The differential vent:

Shavarsh
Shavarsh Reader
12/16/21 12:18 a.m.

Then, the exhaust was reinstalled, lug nuts and axles torqued, antisiezed the coilovers, adjusted the ebrake, replaced the front fuel filter, rerouted the clutch cable, rerouted the speedo cable, rerouted the battery cable, installed seats, installed seatbelts...

...tested the battery that had been on the shelf for a year (it read 12.3V!)... put 2 gallons of gas in it...

Then I drove it around the block for the first time with independent rear suspension.

Dusterbd13-michael
Dusterbd13-michael MegaDork
12/16/21 5:54 a.m.

Awesome!!!!

Congratulations on around the block!

What did you think of tbe drive?

Shavarsh
Shavarsh Reader
12/16/21 12:50 p.m.

Thanks, initial impressions are very positive. Even with the ride height slammed in the rear and random shock settings, it handled speed bumps and drainage ditches impressively. It also leaves 2 black lines very easily now, likely needs a major alignment. 

 

Also looks like the driveshaft yoke is leaking so I'll need to pull that and seal it up.

GasTungstenArc
GasTungstenArc New Reader
12/16/21 1:05 p.m.
Shavarsh said:

It also leaves 2 black lines very easily now, likely needs a major alignment. 

If you're getting those two black lines without a burnout, my guess is that your alignment might need adjustment.  

Shavarsh
Shavarsh Reader
1/3/22 12:30 p.m.

After plugging the driveshaft yoke vent hole with JB water weld I've been putting some miles on the car.

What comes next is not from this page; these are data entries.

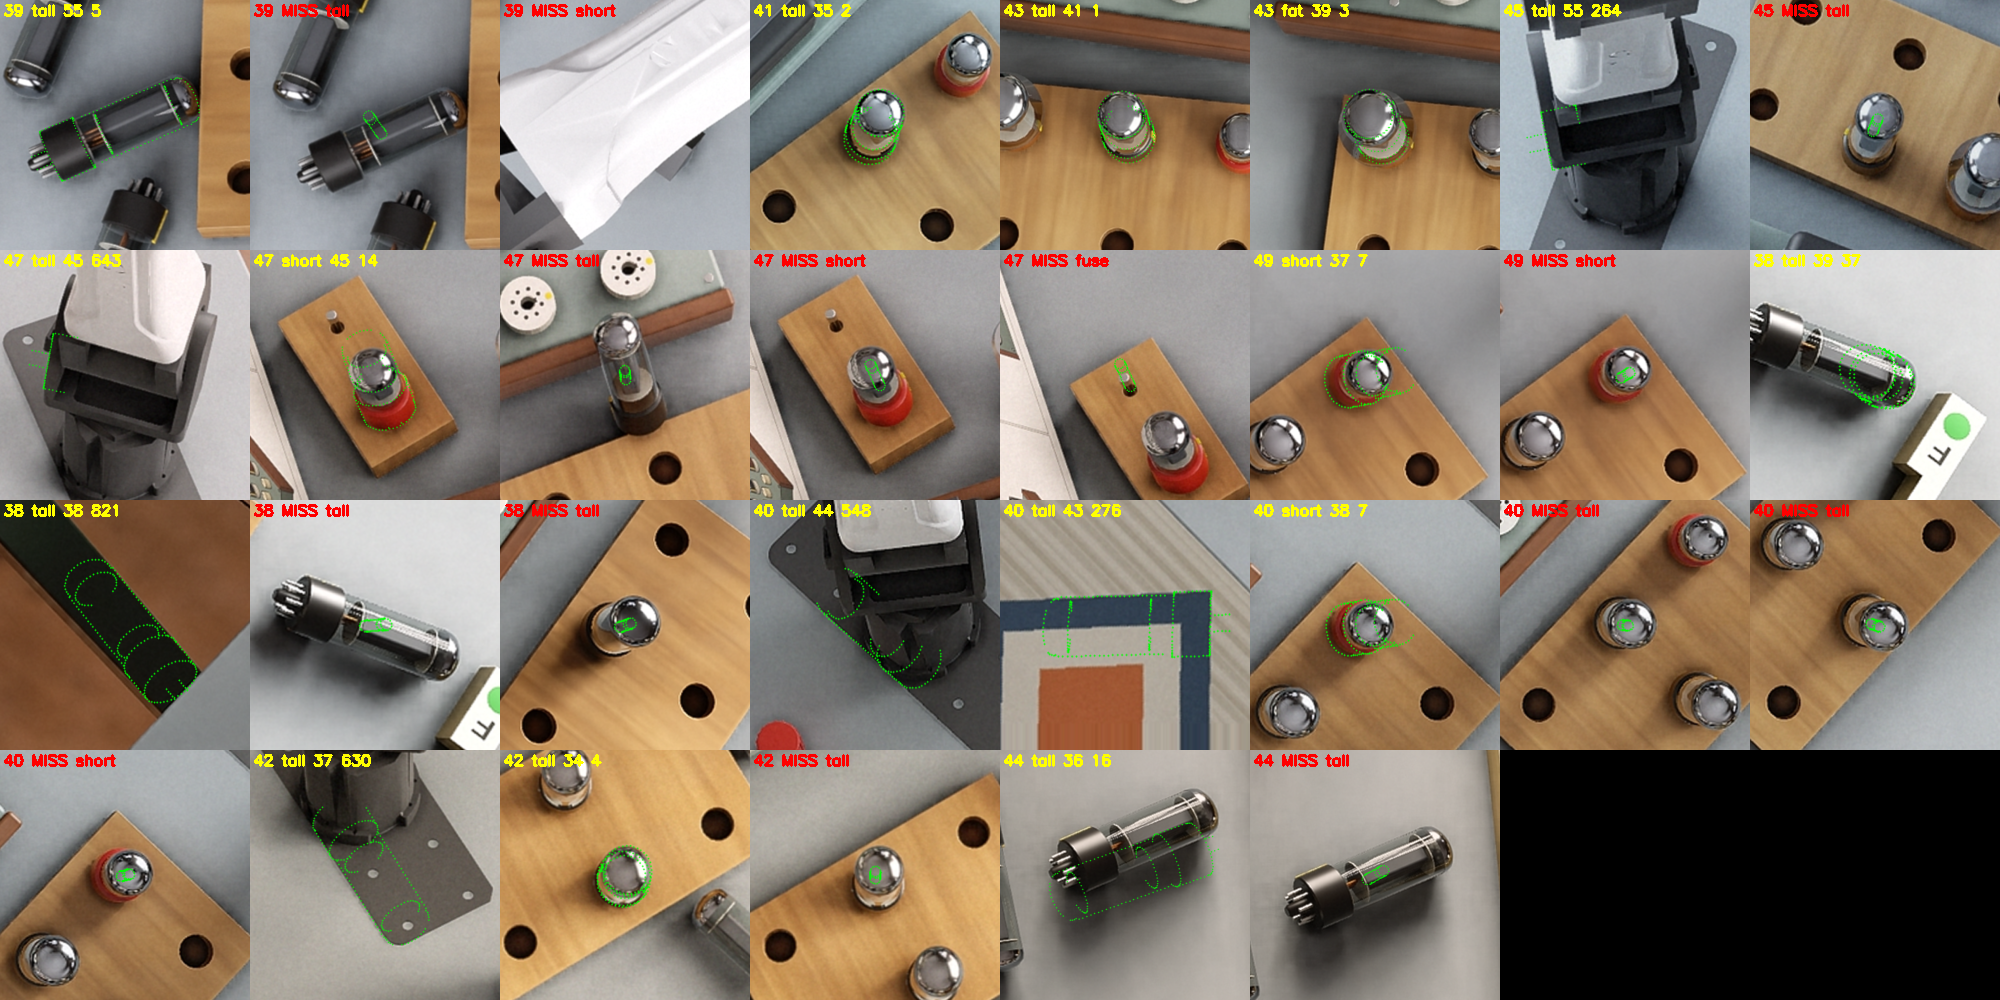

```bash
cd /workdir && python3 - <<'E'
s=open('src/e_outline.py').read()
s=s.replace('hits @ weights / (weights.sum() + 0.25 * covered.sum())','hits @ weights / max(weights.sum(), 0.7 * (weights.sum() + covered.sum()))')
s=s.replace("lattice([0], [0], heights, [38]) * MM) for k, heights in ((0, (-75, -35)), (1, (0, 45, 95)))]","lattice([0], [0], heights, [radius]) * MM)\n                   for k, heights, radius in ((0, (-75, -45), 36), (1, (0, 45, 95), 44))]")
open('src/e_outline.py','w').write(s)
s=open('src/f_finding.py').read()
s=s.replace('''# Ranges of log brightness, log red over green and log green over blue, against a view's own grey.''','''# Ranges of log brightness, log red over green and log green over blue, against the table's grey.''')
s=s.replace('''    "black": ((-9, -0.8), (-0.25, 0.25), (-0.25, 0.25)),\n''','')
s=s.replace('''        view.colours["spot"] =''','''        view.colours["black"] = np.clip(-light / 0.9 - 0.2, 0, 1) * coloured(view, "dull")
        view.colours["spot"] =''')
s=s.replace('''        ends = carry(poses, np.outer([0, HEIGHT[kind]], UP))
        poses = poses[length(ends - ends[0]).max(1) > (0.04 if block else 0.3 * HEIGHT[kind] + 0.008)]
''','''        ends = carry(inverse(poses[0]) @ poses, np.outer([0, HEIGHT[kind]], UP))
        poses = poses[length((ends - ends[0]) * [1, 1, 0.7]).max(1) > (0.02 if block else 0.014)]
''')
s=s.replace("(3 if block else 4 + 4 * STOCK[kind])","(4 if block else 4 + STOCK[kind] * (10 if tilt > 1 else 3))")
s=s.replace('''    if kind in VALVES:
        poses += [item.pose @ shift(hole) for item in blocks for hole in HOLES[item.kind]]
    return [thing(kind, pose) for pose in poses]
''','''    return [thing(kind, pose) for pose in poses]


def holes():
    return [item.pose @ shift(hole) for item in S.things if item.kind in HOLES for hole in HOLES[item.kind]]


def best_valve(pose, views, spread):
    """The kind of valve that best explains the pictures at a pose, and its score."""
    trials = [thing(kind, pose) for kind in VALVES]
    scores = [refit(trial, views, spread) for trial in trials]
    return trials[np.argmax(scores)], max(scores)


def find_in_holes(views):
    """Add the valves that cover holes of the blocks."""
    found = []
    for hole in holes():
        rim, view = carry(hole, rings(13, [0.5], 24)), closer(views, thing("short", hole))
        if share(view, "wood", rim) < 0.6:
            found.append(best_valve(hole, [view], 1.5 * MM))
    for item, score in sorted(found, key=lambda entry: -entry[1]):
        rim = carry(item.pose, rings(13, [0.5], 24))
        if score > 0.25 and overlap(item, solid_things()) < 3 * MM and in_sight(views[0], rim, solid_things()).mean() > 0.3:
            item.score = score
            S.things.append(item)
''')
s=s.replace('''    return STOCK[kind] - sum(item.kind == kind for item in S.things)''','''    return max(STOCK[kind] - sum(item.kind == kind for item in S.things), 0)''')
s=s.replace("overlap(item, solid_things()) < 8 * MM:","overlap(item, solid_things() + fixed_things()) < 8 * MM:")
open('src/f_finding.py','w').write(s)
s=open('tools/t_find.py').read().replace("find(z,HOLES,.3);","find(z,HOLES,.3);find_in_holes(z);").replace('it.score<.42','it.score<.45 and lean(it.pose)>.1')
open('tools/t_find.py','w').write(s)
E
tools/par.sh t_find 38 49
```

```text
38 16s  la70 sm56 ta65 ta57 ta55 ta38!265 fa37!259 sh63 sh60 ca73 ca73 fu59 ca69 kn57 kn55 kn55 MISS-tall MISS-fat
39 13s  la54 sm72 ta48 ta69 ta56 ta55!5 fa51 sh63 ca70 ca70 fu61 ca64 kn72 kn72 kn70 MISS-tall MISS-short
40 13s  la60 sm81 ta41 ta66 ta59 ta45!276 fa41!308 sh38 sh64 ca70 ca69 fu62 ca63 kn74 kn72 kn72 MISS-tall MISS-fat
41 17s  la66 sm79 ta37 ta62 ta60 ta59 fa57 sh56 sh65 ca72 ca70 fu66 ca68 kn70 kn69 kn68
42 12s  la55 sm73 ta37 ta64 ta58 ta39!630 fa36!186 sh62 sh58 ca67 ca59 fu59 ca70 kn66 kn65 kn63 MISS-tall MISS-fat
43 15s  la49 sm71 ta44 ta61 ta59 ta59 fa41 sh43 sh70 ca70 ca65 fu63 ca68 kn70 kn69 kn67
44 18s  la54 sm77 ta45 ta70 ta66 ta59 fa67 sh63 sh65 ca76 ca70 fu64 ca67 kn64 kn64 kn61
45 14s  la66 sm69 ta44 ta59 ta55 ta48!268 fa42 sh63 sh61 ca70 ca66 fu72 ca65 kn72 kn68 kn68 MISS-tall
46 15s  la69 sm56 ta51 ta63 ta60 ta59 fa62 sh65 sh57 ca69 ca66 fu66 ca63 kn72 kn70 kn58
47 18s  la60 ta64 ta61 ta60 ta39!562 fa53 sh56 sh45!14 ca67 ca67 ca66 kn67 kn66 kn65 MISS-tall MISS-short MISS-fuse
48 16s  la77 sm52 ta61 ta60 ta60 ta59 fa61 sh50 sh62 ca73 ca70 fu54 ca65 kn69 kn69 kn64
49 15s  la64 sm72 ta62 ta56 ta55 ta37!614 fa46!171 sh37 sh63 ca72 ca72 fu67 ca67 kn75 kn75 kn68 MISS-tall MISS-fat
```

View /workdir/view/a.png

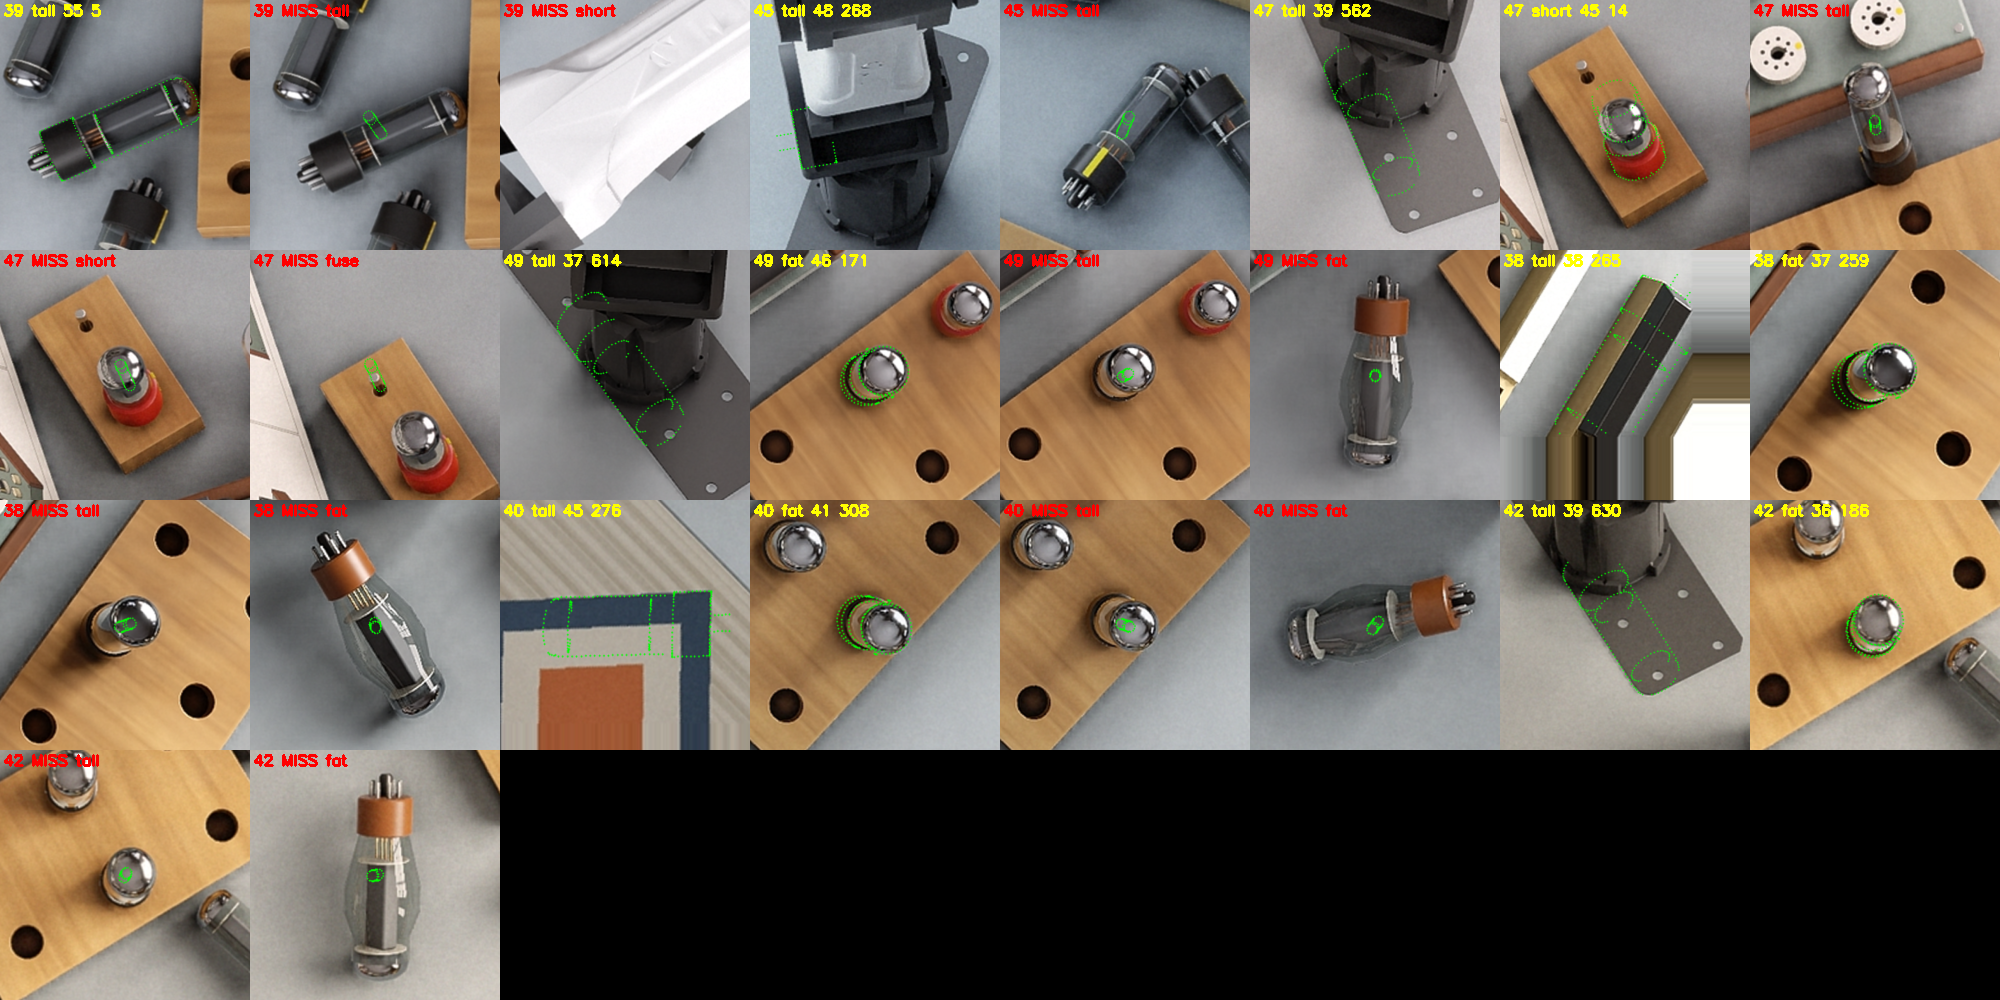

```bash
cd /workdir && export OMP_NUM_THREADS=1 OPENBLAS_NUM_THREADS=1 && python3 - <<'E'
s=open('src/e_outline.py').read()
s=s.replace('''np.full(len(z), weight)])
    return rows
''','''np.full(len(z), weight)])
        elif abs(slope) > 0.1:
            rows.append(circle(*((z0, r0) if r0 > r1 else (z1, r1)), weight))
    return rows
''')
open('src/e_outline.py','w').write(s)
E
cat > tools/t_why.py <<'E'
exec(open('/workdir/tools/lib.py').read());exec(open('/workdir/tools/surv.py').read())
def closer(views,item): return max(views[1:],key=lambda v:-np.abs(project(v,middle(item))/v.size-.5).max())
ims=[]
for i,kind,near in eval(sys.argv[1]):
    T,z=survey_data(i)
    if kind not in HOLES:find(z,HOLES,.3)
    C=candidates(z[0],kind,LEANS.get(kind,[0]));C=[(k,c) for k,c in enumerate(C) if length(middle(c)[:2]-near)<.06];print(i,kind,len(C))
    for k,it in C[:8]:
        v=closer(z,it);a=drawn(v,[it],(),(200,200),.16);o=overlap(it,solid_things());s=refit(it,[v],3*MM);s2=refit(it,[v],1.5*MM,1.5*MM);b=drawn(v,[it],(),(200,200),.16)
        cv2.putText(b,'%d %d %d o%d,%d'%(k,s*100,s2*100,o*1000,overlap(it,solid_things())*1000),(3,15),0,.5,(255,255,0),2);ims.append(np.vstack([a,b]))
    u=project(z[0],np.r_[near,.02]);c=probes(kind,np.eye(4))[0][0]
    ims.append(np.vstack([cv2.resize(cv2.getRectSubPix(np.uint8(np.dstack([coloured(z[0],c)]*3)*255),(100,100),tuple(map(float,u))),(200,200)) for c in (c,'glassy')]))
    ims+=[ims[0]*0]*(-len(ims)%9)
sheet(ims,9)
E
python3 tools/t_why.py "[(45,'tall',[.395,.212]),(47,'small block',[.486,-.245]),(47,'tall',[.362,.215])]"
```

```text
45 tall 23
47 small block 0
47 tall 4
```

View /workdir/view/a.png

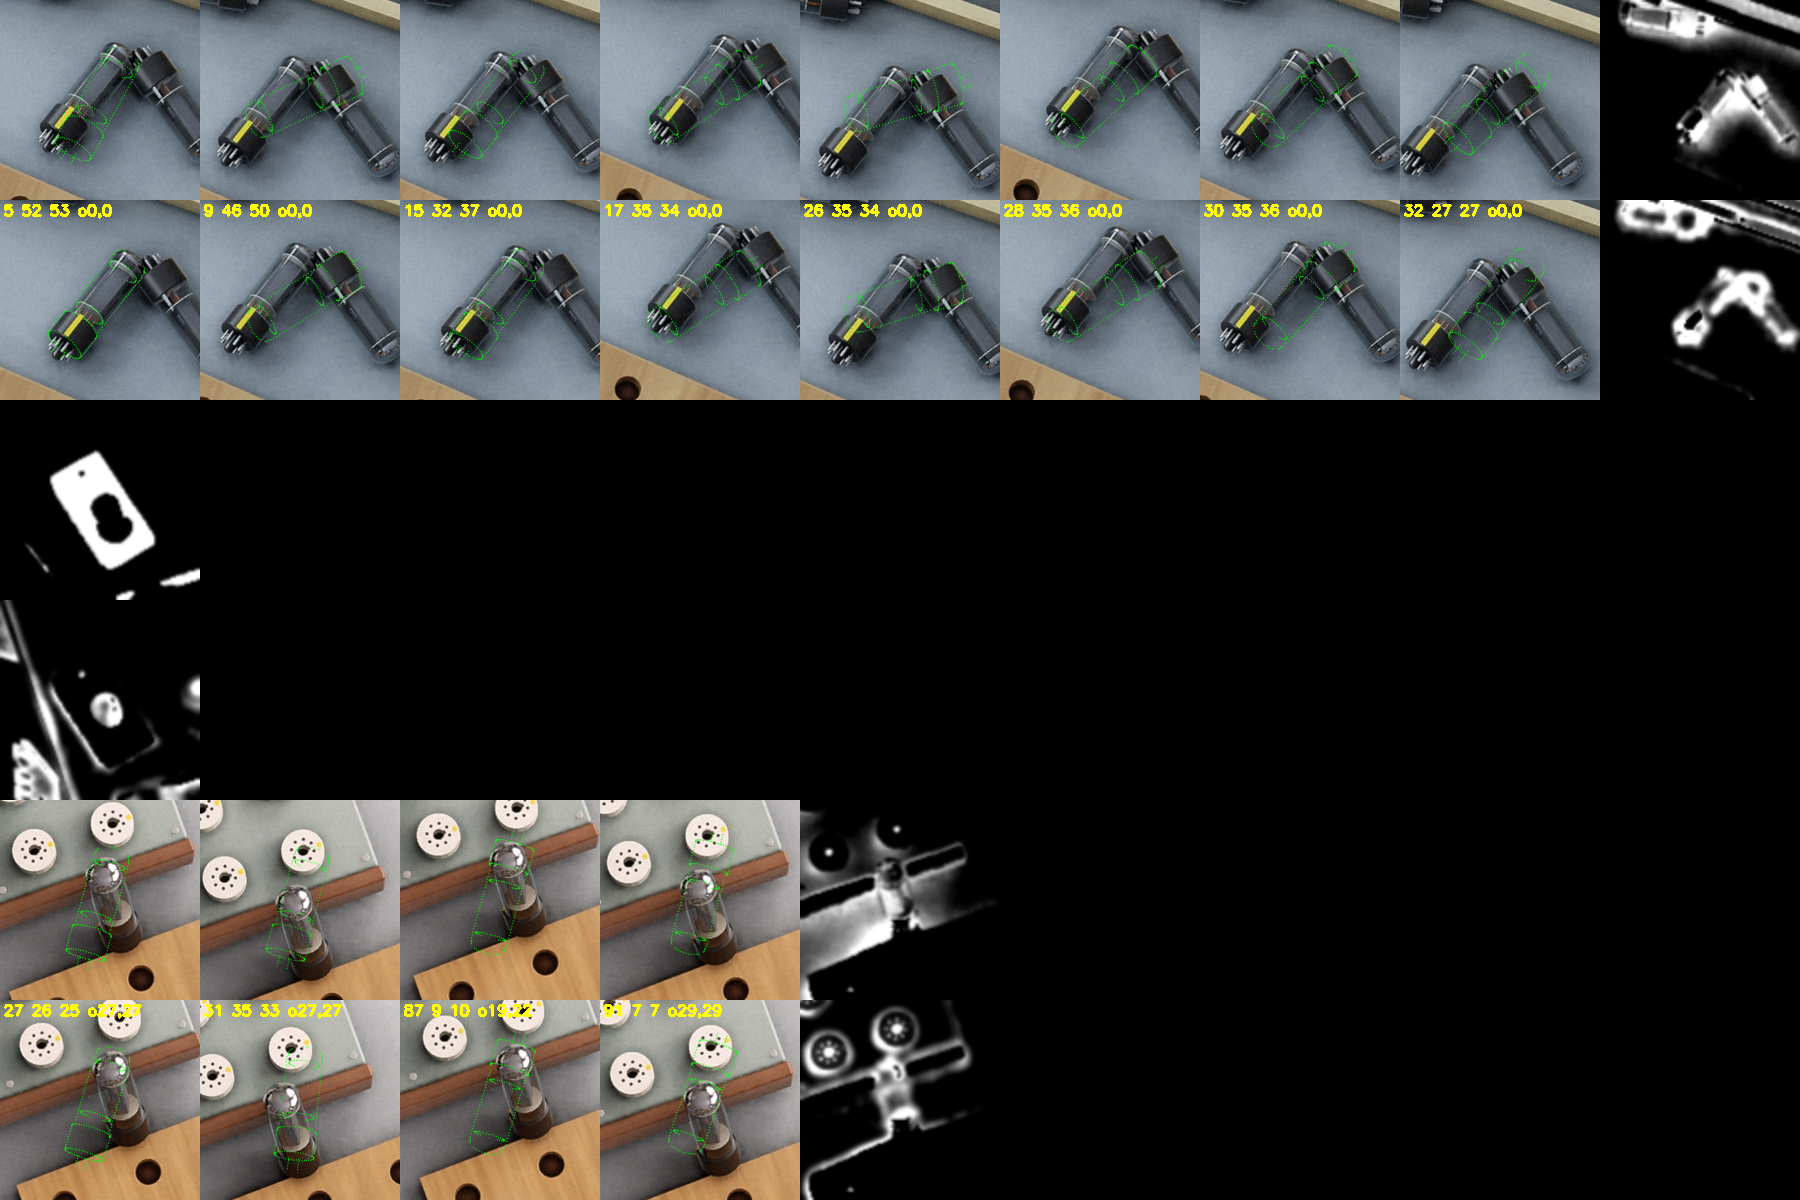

After raising the ride height slightly in the rear and adding a couple of clicks of compression I am impressed with the rear suspension. 

The car is far from complete, or even sorted enough to be putting miles on, but its satisfying to be driving again.

Shavarsh
Shavarsh Reader
1/6/22 4:38 p.m.

The bean has always had hot start issues. The gas boils and its difficult to keep the car running for awhile until steady state is reached. This makes the car very difficult to drive in parking lots where extra effort is needed to operate the manual steering and brakes. This summit carb is known to have issues with heat, and the carb came with a thermal spacer/gasket. When completing the engine swap, I did not use this spacer due to hood clearance concerns. The fuel line feeding the carb was also a rubber line resting on the water pump and intake manifold. 

 

In an effort to clean up some of the street manners of this car I decided to tackle both issues. With the carb spacer installed the air filter stud needed to be trimmed for the hood to close. After that, I was surprised to find there doesn't seem to be major hood interference! Next up the fuel line was rerouted with a piece of hard line. This routing keeps the line off the manifold and water pump.

 

The modifications have drastically improved the hot start conditions and drivability of the car.